NECB 2011: A Cost Perspective

The Province of Alberta will adopt the National Energy Code of Canada for Buildings (NECB-2011) on November 01, 2015, making the code the driver of building design and construction. Compliance will be achieved through three paths: the Prescriptive Path; the Trade-off Path; and, the Performance Path. The code sets high energy efficiency targets, a move that is great for sustainability. Besides, code enforcement and energy modelling career opportunities will increase.

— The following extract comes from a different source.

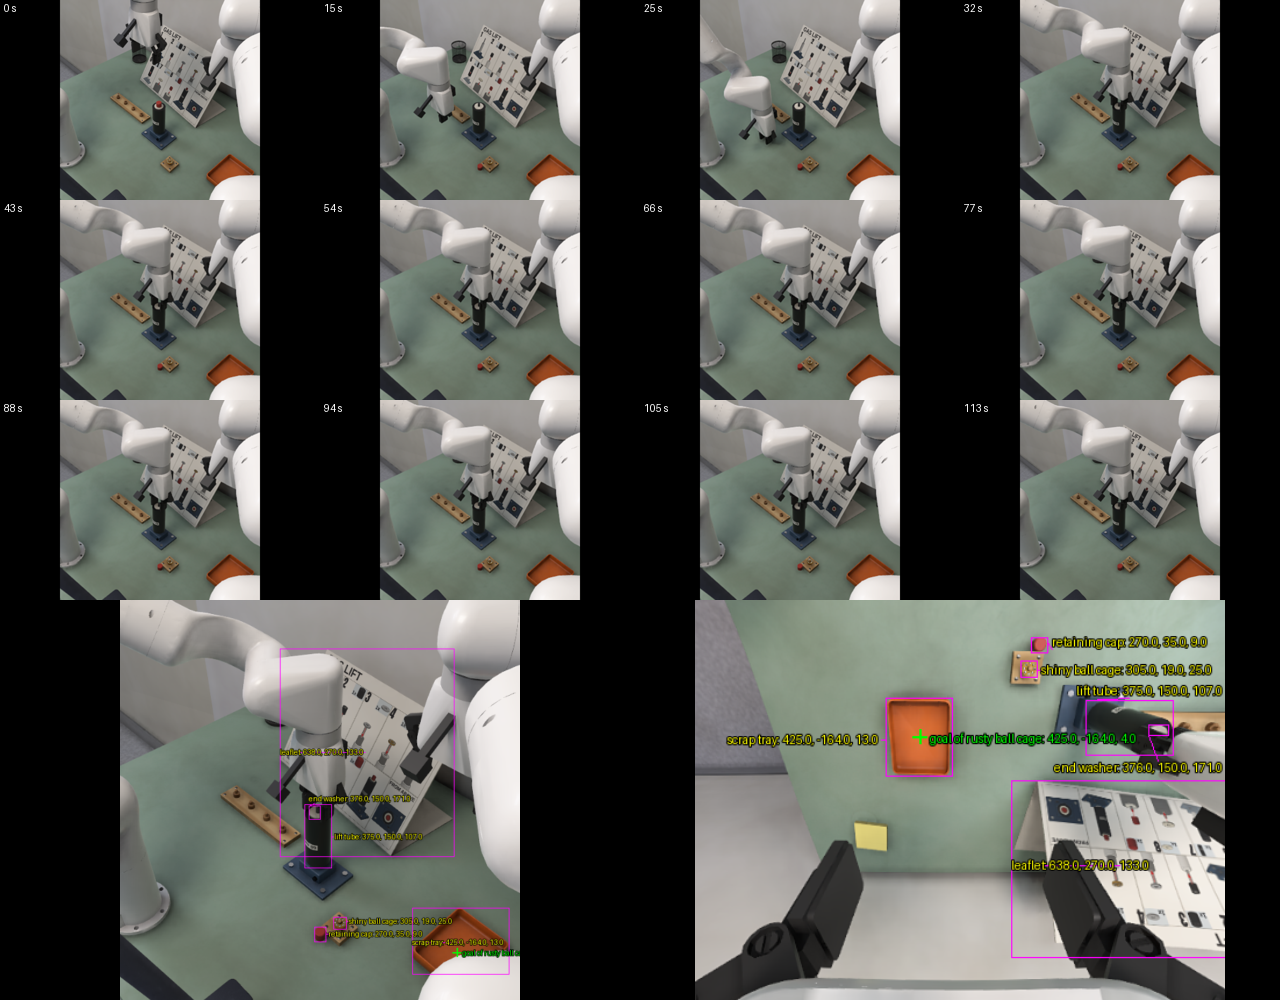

The NECB-2011 focuses on energy. It does not address any potential increases in direct and collateral costs. This is understandable because factors that determine costs are complex and unpredictable and differ by compliance path, building design, and geographic region. Energy savings need to be incorporated into total project costs to form a clear picture of their true value and inform investment decisions.

The Prescriptive Path establishes the minimum requirements for primary building components: thermal transmittances of opaque envelope and fenestration; fenestration-to-wall area ratio; equipment energy efficiencies; and, lighting power densities. The requirements of the NECB for most, if not all, geographic regions are more stringent than in previous building codes. Direct cost increases will come from thicker or higher-quality insulation, better fenestration, more efficient HVAC equipment, and better lighting fixtures. Collateral cost increases will stem mainly from the building envelope. Insulation requirements will influence above-grade and below-grade wall thicknesses and the quantity of framing material. The design of load-bearing components may depart from convention, with increases or, unlikely, decreases in cost.

The second path offers two compliance options: the Simple and the Detailed Trade-off procedures. In both options, the limitations stated in the code render some buildings ineligible. The two options allow for component-by-component variations from the prescriptive requirements if it can be shown that the energy consumed by each component is less or equal to the prescriptive case. For eligible buildings, it may still be difficult to apply the trade-off paths due to lack of data that are needed to perform analyses that inform definitive investment decisions at the early stages of a project. Where the trade-off paths are applicable, it will pay to perform a cost analysis to justify any departures from the prescriptive case.

The Performance Path is the most flexible one and allows the use of different iterations of the building components to demonstrate a whole building energy consumption that must be less than, or equal to, the energy that would be consumed by a reference building designed and constructed to the prescriptive requirements. Whole-building computer energy simulation is mandatory in this case. This approach can be used to optimize both energy consumption and total costs. Cost increases due to the envelope can be minimized by finding the onset of diminishing returns, beyond which point it does not pay to increase the insulation levels because subsequent additions yield progressively insignificant energy savings. In “deep” buildings in a Prairie climate, this phenomenon may occur well below the code’s prescribed resistance-value (R-value) for the opaque envelope. The onset of diminishing returns depends on a facility’s energy profile, which is unique to each design and the climate. A “deep” building is defined here as one whose envelope has relatively little influence on the energy profile, like commercial and institutional buildings with low skin-to-floor area ratios, but with large internal heat load densities. Once the onset of diminishing returns for the envelope is identified, the focus for energy improvements shifts to mechanical and electrical systems.

Thousands, even millions, of dollars may be saved over the life of a facility if the Performance Path is combined with Value Engineering/Analysis or Life Cycle Cost Analysis to provide insight into, and optimize, the total project costs. Most green technologies are new and relatively expensive, making a detailed cost analysis essential where they are involved and, especially, when utility costs are low. In such situations, a simple payback period, based only on the initial capital costs and the projected energy savings, will not suffice. When all is said and done, a serving of green technology is more palatable if it is accompanied by a favorable discounted return-on-investment. Building developers, design-built contractors, and other investors will need the services of both energy modellers and construction cost consultants.